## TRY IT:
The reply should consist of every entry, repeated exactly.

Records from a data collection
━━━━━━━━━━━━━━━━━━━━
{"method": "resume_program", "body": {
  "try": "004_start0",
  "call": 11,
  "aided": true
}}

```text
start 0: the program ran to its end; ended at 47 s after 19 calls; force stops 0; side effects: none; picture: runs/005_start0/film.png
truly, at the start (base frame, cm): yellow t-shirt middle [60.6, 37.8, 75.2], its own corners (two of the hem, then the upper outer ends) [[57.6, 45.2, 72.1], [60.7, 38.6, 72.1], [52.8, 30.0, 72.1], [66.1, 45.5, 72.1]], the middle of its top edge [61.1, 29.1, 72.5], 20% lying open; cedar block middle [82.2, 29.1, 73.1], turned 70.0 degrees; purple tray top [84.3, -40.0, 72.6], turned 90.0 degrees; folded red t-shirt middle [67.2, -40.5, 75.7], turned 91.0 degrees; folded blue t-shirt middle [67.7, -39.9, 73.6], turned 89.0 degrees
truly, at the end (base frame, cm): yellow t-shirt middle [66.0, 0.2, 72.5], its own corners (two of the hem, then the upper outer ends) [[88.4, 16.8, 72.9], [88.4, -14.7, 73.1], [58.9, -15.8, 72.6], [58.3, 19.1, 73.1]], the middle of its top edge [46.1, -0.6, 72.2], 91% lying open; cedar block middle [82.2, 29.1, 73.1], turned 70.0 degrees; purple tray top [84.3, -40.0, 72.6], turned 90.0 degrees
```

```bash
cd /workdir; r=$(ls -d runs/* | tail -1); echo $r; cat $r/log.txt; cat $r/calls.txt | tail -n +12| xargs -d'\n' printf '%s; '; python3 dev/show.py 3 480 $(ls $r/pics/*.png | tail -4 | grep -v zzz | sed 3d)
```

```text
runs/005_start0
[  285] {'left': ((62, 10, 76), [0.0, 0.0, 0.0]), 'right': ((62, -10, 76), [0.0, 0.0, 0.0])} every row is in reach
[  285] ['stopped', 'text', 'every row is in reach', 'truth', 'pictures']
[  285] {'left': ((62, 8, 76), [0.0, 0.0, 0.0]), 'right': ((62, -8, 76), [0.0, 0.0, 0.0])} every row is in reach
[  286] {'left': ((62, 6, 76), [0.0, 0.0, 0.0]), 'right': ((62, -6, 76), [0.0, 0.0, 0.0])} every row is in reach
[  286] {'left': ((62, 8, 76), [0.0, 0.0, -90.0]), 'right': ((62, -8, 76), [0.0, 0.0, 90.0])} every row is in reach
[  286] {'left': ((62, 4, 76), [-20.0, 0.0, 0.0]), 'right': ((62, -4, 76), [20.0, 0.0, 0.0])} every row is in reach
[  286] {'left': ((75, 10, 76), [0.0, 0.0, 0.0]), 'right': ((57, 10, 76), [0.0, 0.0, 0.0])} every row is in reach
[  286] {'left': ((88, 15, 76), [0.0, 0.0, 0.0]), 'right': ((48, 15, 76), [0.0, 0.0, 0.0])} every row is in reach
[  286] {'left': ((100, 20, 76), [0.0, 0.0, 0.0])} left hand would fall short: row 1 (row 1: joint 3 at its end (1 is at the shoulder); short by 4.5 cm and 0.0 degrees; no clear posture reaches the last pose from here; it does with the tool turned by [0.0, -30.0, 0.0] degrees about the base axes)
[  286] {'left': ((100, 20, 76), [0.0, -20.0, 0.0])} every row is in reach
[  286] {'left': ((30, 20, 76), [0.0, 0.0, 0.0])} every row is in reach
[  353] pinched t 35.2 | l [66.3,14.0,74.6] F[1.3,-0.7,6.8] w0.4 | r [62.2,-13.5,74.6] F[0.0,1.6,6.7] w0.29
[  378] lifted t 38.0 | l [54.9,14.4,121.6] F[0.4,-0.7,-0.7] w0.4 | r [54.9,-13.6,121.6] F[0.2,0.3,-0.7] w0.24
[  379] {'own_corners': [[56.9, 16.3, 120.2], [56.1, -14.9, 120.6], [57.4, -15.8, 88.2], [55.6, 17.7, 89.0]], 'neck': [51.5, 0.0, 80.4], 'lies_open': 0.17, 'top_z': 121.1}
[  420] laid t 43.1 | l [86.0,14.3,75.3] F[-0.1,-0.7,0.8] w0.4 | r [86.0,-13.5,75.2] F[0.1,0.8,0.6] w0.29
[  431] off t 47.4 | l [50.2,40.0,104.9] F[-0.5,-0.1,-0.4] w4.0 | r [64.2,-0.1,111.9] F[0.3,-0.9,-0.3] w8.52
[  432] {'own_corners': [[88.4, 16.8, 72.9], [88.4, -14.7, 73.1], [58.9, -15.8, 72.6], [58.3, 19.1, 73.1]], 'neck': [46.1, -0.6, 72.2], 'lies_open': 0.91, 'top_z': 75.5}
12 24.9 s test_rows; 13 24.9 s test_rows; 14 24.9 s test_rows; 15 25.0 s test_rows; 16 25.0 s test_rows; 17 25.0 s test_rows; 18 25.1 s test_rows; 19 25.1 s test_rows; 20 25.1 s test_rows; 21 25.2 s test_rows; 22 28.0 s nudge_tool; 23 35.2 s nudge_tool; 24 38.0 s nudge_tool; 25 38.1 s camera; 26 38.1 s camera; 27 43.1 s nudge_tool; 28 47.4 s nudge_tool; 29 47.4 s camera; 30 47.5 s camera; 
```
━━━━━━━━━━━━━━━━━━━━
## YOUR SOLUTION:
{"method": "resume_program", "body": {
  "try": "004_start0",
  "call": 11,
  "aided": true
}}

```text
start 0: the program ran to its end; ended at 47 s after 19 calls; force stops 0; side effects: none; picture: runs/005_start0/film.png
truly, at the start (base frame, cm): yellow t-shirt middle [60.6, 37.8, 75.2], its own corners (two of the hem, then the upper outer ends) [[57.6, 45.2, 72.1], [60.7, 38.6, 72.1], [52.8, 30.0, 72.1], [66.1, 45.5, 72.1]], the middle of its top edge [61.1, 29.1, 72.5], 20% lying open; cedar block middle [82.2, 29.1, 73.1], turned 70.0 degrees; purple tray top [84.3, -40.0, 72.6], turned 90.0 degrees; folded red t-shirt middle [67.2, -40.5, 75.7], turned 91.0 degrees; folded blue t-shirt middle [67.7, -39.9, 73.6], turned 89.0 degrees
truly, at the end (base frame, cm): yellow t-shirt middle [66.0, 0.2, 72.5], its own corners (two of the hem, then the upper outer ends) [[88.4, 16.8, 72.9], [88.4, -14.7, 73.1], [58.9, -15.8, 72.6], [58.3, 19.1, 73.1]], the middle of its top edge [46.1, -0.6, 72.2], 91% lying open; cedar block middle [82.2, 29.1, 73.1], turned 70.0 degrees; purple tray top [84.3, -40.0, 72.6], turned 90.0 degrees
```

```bash
cd /workdir; r=$(ls -d runs/* | tail -1); echo $r; cat $r/log.txt; cat $r/calls.txt | tail -n +12| xargs -d'\n' printf '%s; '; python3 dev/show.py 3 480 $(ls $r/pics/*.png | tail -4 | grep -v zzz | sed 3d)
```

```text
runs/005_start0
[  285] {'left': ((62, 10, 76), [0.0, 0.0, 0.0]), 'right': ((62, -10, 76), [0.0, 0.0, 0.0])} every row is in reach
[  285] ['stopped', 'text', 'every row is in reach', 'truth', 'pictures']
[  285] {'left': ((62, 8, 76), [0.0, 0.0, 0.0]), 'right': ((62, -8, 76), [0.0, 0.0, 0.0])} every row is in reach
[  286] {'left': ((62, 6, 76), [0.0, 0.0, 0.0]), 'right': ((62, -6, 76), [0.0, 0.0, 0.0])} every row is in reach
[  286] {'left': ((62, 8, 76), [0.0, 0.0, -90.0]), 'right': ((62, -8, 76), [0.0, 0.0, 90.0])} every row is in reach
[  286] {'left': ((62, 4, 76), [-20.0, 0.0, 0.0]), 'right': ((62, -4, 76), [20.0, 0.0, 0.0])} every row is in reach
[  286] {'left': ((75, 10, 76), [0.0, 0.0, 0.0]), 'right': ((57, 10, 76), [0.0, 0.0, 0.0])} every row is in reach
[  286] {'left': ((88, 15, 76), [0.0, 0.0, 0.0]), 'right': ((48, 15, 76), [0.0, 0.0, 0.0])} every row is in reach
[  286] {'left': ((100, 20, 76), [0.0, 0.0, 0.0])} left hand would fall short: row 1 (row 1: joint 3 at its end (1 is at the shoulder); short by 4.5 cm and 0.0 degrees; no clear posture reaches the last pose from here; it does with the tool turned by [0.0, -30.0, 0.0] degrees about the base axes)
[  286] {'left': ((100, 20, 76), [0.0, -20.0, 0.0])} every row is in reach
[  286] {'left': ((30, 20, 76), [0.0, 0.0, 0.0])} every row is in reach
[  353] pinched t 35.2 | l [66.3,14.0,74.6] F[1.3,-0.7,6.8] w0.4 | r [62.2,-13.5,74.6] F[0.0,1.6,6.7] w0.29
[  378] lifted t 38.0 | l [54.9,14.4,121.6] F[0.4,-0.7,-0.7] w0.4 | r [54.9,-13.6,121.6] F[0.2,0.3,-0.7] w0.24
[  379] {'own_corners': [[56.9, 16.3, 120.2], [56.1, -14.9, 120.6], [57.4, -15.8, 88.2], [55.6, 17.7, 89.0]], 'neck': [51.5, 0.0, 80.4], 'lies_open': 0.17, 'top_z': 121.1}
[  420] laid t 43.1 | l [86.0,14.3,75.3] F[-0.1,-0.7,0.8] w0.4 | r [86.0,-13.5,75.2] F[0.1,0.8,0.6] w0.29
[  431] off t 47.4 | l [50.2,40.0,104.9] F[-0.5,-0.1,-0.4] w4.0 | r [64.2,-0.1,111.9] F[0.3,-0.9,-0.3] w8.52
[  432] {'own_corners': [[88.4, 16.8, 72.9], [88.4, -14.7, 73.1], [58.9, -15.8, 72.6], [58.3, 19.1, 73.1]], 'neck': [46.1, -0.6, 72.2], 'lies_open': 0.91, 'top_z': 75.5}
12 24.9 s test_rows; 13 24.9 s test_rows; 14 24.9 s test_rows; 15 25.0 s test_rows; 16 25.0 s test_rows; 17 25.0 s test_rows; 18 25.1 s test_rows; 19 25.1 s test_rows; 20 25.1 s test_rows; 21 25.2 s test_rows; 22 28.0 s nudge_tool; 23 35.2 s nudge_tool; 24 38.0 s nudge_tool; 25 38.1 s camera; 26 38.1 s camera; 27 43.1 s nudge_tool; 28 47.4 s nudge_tool; 29 47.4 s camera; 30 47.5 s camera; 
```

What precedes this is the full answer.